Meglio in Fiera o nel Quadrilatero? Perché molti brand scelgono di restare a Milano
Niente stand, niente lunghi viaggi in taxi o in metropolitana. Cosa c’è di meglio del Quadrilatero e dintorni per incontrare architetti, design o semplici curiosi? Showroom raccolti nel fazzoletto della cerchia del Navigli o poco più, molti in bellissimi palazzi storici.
Non è certo una guerra tra centro e padiglioni fieristici perché uno ha bisogno dell’altro, ma sicuramente è una tendenza, soprattutto delle grandi firme. Tra queste, per esempio, Cassina, Poltrona Frau, Giorgetti o Design holding con B&B Italia.
Una scelta che l’azienda aveva maturato prima della pandemia. «Posso dire – continua Caropulis – che quelle dinamiche che avevamo intuito qualche anno fa sono state poi confermate. Non cambierei queste scelte».
Per il brand organizzare un’offerta immersiva ed esperienziale risulta dunque difficile in uno spazio destinato più agli accordi commerciali come una fiera.
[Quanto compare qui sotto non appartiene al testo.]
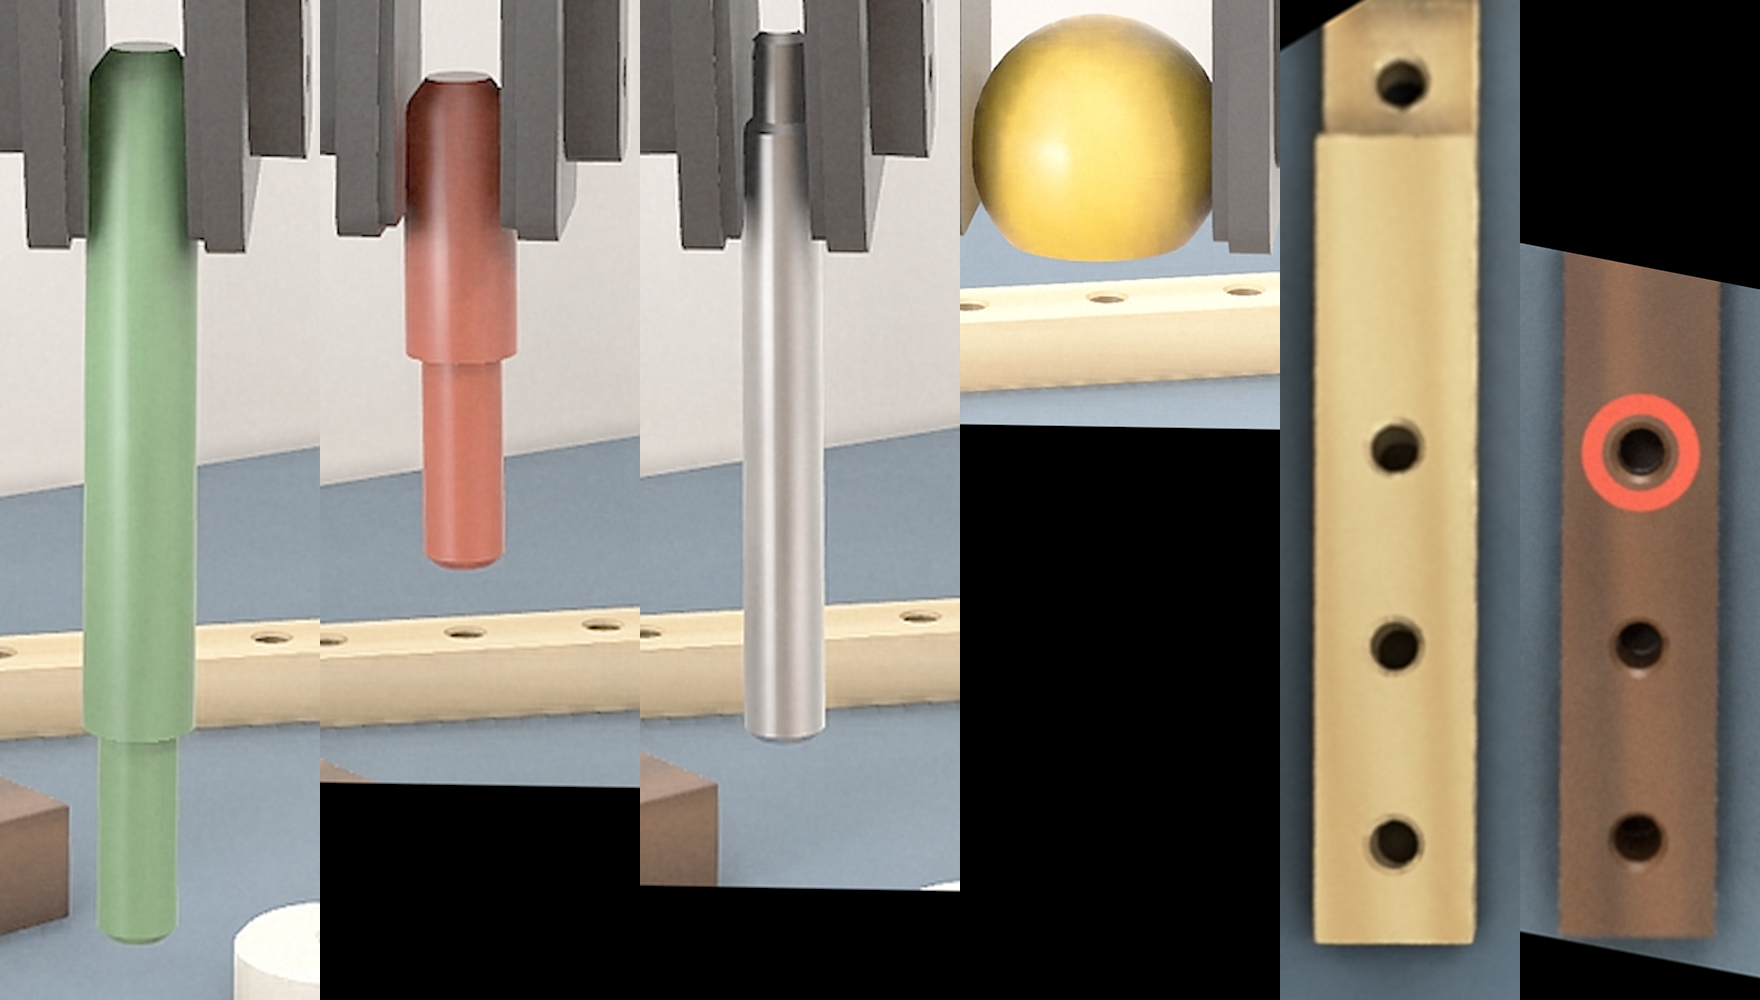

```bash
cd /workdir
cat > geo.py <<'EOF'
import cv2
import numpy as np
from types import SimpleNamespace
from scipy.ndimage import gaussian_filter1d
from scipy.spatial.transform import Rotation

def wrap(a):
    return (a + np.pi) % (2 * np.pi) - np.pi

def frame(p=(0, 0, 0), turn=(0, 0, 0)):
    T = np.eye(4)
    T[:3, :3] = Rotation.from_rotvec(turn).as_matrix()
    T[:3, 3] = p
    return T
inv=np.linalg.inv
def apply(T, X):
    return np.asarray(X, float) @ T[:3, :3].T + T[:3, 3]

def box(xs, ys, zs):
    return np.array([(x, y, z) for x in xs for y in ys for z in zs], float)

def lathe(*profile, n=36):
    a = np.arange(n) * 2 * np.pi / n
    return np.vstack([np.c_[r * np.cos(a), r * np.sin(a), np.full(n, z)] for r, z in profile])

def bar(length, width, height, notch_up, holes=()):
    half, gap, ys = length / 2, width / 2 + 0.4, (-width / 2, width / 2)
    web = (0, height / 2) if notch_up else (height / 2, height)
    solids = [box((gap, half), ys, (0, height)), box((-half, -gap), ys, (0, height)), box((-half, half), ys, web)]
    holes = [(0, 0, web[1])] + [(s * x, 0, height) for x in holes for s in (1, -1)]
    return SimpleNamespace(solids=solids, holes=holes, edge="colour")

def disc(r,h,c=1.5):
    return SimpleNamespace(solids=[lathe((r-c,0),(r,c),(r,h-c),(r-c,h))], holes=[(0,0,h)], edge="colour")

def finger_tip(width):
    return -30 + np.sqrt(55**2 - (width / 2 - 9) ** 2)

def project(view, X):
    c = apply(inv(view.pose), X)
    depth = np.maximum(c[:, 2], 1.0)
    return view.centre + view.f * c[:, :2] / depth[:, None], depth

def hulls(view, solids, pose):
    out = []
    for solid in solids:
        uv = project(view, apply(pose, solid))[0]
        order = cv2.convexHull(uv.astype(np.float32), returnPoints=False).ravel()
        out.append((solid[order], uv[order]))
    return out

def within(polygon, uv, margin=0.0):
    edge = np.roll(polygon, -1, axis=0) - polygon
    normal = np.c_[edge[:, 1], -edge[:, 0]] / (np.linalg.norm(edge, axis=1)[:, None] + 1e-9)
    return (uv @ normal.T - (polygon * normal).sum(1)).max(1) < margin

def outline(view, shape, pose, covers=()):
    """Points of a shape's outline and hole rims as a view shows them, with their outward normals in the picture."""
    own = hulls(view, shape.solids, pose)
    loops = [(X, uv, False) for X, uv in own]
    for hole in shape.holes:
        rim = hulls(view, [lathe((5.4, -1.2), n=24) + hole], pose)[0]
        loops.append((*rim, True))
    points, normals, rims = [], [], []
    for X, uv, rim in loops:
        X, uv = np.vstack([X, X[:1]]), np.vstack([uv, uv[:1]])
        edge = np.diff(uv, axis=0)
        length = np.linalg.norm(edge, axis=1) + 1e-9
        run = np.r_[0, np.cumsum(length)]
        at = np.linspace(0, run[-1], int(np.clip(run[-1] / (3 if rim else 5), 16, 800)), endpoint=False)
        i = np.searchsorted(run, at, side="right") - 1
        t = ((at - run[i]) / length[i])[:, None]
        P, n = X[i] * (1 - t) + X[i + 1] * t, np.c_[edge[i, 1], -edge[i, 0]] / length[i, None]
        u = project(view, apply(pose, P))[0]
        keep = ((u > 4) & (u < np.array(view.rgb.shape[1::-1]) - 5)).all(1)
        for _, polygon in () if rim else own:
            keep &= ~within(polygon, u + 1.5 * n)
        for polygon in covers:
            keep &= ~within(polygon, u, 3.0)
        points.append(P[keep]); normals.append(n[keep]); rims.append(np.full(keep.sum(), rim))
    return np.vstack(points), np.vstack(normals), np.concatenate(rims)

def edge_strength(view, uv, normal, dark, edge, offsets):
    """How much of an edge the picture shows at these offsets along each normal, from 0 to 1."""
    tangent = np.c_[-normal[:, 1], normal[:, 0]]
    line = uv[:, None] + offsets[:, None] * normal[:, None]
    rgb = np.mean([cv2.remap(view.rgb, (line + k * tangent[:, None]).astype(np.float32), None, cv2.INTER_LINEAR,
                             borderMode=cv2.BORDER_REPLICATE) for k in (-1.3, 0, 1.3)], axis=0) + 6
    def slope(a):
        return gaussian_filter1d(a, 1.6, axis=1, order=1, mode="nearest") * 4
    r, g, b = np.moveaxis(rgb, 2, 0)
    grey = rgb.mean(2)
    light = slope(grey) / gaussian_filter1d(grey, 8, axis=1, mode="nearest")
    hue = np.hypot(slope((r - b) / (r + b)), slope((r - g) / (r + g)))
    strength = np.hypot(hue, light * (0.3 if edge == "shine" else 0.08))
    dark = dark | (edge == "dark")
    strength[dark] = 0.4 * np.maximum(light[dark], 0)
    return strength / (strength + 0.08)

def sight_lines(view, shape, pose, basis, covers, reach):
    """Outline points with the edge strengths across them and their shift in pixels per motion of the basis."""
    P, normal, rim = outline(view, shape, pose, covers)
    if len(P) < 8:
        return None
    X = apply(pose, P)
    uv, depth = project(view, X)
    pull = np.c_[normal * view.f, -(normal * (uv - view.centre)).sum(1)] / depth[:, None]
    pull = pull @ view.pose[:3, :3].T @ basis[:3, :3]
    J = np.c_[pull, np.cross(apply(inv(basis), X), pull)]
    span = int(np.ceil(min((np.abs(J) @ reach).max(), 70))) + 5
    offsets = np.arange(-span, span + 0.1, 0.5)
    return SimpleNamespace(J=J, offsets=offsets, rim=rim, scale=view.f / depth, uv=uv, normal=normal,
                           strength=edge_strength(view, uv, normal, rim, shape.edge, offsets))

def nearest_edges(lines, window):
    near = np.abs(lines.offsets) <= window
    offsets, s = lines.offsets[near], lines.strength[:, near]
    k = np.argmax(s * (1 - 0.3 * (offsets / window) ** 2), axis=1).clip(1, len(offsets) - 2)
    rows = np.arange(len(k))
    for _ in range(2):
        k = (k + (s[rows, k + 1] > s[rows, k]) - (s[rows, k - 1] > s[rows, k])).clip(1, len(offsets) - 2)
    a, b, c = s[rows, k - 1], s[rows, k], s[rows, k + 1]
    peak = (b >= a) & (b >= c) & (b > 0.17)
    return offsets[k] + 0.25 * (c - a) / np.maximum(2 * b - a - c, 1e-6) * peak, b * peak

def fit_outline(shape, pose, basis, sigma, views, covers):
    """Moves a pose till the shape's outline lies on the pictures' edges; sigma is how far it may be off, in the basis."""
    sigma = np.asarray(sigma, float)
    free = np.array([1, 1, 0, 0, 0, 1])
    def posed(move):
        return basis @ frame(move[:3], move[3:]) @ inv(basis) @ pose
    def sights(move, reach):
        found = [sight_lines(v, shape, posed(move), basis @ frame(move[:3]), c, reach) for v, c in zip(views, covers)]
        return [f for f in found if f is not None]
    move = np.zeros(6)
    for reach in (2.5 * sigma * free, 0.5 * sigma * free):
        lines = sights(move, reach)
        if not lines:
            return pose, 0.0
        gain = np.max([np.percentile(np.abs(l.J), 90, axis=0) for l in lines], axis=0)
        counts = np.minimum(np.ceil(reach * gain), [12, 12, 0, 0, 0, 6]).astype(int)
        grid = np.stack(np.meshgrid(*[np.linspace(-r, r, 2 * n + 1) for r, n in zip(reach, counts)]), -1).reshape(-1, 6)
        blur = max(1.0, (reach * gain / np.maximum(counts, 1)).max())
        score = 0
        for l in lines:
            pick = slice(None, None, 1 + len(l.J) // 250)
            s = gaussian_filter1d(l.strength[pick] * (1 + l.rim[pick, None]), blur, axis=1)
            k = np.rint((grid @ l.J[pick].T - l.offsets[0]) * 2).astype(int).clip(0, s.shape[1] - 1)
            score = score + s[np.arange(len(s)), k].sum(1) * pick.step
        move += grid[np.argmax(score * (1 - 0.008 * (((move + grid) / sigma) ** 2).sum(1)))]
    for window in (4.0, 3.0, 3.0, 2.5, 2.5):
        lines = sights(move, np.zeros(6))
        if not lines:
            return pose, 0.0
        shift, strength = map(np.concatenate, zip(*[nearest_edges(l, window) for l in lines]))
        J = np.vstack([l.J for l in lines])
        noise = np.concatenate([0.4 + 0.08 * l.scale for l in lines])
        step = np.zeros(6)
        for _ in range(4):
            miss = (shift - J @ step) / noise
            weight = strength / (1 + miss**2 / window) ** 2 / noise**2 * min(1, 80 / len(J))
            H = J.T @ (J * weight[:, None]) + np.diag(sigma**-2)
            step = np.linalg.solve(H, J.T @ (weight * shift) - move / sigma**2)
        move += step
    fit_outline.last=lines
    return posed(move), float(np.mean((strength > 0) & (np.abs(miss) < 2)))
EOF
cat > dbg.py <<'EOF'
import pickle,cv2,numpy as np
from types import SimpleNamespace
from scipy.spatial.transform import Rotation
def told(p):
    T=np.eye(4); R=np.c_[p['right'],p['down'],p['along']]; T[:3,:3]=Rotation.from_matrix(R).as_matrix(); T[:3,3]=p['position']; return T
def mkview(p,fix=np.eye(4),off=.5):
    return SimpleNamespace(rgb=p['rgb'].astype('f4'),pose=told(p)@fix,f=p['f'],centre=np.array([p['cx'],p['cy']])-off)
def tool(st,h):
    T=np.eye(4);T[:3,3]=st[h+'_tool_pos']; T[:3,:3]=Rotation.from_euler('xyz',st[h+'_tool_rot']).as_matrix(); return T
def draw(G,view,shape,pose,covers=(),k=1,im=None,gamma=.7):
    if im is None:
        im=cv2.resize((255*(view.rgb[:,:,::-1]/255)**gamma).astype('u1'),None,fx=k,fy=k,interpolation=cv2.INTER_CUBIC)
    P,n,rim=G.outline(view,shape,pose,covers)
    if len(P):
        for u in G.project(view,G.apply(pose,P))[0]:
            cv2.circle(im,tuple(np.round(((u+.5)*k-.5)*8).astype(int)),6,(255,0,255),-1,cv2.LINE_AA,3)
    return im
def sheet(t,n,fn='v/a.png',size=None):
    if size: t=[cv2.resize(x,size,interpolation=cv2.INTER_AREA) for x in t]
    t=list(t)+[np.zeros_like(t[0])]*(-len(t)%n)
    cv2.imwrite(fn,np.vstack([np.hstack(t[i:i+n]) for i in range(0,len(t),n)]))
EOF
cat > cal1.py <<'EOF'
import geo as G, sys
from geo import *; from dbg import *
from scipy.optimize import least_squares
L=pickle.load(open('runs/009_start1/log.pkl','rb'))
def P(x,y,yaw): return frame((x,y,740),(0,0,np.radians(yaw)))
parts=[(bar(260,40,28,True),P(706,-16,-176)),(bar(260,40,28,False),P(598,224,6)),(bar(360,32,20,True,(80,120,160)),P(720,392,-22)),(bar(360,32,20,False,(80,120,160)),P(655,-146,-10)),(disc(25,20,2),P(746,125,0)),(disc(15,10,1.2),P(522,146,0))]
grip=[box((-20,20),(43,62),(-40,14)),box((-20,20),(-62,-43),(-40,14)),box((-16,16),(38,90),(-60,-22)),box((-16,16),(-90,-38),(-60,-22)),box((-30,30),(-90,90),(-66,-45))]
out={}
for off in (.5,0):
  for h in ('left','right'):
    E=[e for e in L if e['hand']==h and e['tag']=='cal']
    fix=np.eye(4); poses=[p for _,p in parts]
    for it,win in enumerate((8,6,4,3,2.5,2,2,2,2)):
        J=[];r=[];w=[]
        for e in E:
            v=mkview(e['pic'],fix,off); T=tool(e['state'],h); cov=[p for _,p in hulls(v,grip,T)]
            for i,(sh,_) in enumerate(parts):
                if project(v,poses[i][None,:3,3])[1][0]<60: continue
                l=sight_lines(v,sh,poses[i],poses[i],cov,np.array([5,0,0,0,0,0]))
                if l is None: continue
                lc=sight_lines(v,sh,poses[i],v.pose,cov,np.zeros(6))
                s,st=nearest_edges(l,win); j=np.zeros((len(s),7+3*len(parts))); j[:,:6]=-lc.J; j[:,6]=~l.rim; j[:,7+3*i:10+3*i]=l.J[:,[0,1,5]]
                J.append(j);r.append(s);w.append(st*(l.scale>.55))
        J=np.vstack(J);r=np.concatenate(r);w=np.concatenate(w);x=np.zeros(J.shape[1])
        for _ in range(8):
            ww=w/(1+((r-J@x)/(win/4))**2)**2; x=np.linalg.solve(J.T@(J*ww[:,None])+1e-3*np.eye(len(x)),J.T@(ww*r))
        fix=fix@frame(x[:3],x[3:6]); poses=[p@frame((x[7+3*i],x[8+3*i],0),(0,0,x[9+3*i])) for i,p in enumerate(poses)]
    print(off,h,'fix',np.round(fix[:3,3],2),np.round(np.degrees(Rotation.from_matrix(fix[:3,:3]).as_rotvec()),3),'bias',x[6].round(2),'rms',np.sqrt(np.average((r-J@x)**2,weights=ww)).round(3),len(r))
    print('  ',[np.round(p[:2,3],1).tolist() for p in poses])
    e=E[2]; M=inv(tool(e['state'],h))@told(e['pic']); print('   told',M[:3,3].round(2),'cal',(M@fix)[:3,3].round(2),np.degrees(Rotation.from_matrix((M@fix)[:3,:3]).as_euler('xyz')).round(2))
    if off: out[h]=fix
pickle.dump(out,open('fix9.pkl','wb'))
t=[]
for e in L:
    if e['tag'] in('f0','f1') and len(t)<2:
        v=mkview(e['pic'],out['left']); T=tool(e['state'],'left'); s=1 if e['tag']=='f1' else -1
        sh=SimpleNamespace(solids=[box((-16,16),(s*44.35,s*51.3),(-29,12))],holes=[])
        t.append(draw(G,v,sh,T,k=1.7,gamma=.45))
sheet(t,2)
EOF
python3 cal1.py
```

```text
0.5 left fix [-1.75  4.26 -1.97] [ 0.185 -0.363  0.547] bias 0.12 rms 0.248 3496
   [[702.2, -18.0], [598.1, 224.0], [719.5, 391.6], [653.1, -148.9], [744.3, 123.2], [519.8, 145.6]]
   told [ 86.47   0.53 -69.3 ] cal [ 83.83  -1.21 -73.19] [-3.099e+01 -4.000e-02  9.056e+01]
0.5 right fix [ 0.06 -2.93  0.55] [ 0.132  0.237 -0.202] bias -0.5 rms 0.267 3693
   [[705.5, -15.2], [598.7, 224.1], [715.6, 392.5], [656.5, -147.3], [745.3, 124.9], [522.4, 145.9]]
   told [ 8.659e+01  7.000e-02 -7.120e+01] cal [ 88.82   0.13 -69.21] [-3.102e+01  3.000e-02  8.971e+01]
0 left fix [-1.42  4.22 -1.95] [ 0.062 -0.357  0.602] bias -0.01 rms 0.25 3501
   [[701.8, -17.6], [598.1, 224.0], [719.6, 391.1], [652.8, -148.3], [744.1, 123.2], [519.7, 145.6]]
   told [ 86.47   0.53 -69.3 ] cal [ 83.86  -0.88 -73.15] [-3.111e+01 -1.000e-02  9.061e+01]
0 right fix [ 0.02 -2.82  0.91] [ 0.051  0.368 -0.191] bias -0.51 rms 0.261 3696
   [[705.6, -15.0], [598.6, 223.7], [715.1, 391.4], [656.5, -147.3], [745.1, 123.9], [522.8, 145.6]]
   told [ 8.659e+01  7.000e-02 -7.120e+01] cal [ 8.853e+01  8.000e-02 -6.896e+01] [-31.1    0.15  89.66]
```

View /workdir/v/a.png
Peraltro poi c’è anche il tema degli investimenti economici «perchè apportare modifiche allo showroom di proprietà non vale solo per una settimana, ma per tutta la stagione».
La riflessione di Carupolis però va anche oltre queste queste giornate per guardare le tendenze del mercato globale. «Il mondo – continua – sta marciando verso una clusterizzazione delle economie e degli ecosistemi. In pratica vedo la Cina in un percorso ormai ben definito che va verso l’autosufficienza di consumo. Più autonoma e diciamo staccata dal mondo occidentale».
Una riflessione che non trova completamente d’accordo l’amministratore delegato di Giorgetti, Giovanni Del Vecchio. «Non credo che le diverse aree economiche si stiano in qualche modo rendendo indipendenti e autarchiche in termini di produzione e consumi, bensì stiamo assistendo a un rallentamento degli investimenti immobiliari e dunque dell’economia che noi stessi rappresentiamo. Viviamo raffreddamento delle potenzialità del business».
Un altro elemento nuovo che sottolinea Del Vecchio è la crescita a lungo termine della cultura dei design del consumatore cinese. «Un cliente più esigente sulla qualità e sulla personalizzazione che sta creando anche dei professionisti che sanno fare un ottimo lavoro di qualità». «Ecco perchè alcuni marchi cinesi stanno diventando sempre più rilevanti. Niente che possa preoccupare il made in Italy, sia ben chiaro, fino a che manterremo alto il nostro livello di ricerca e di innovazione».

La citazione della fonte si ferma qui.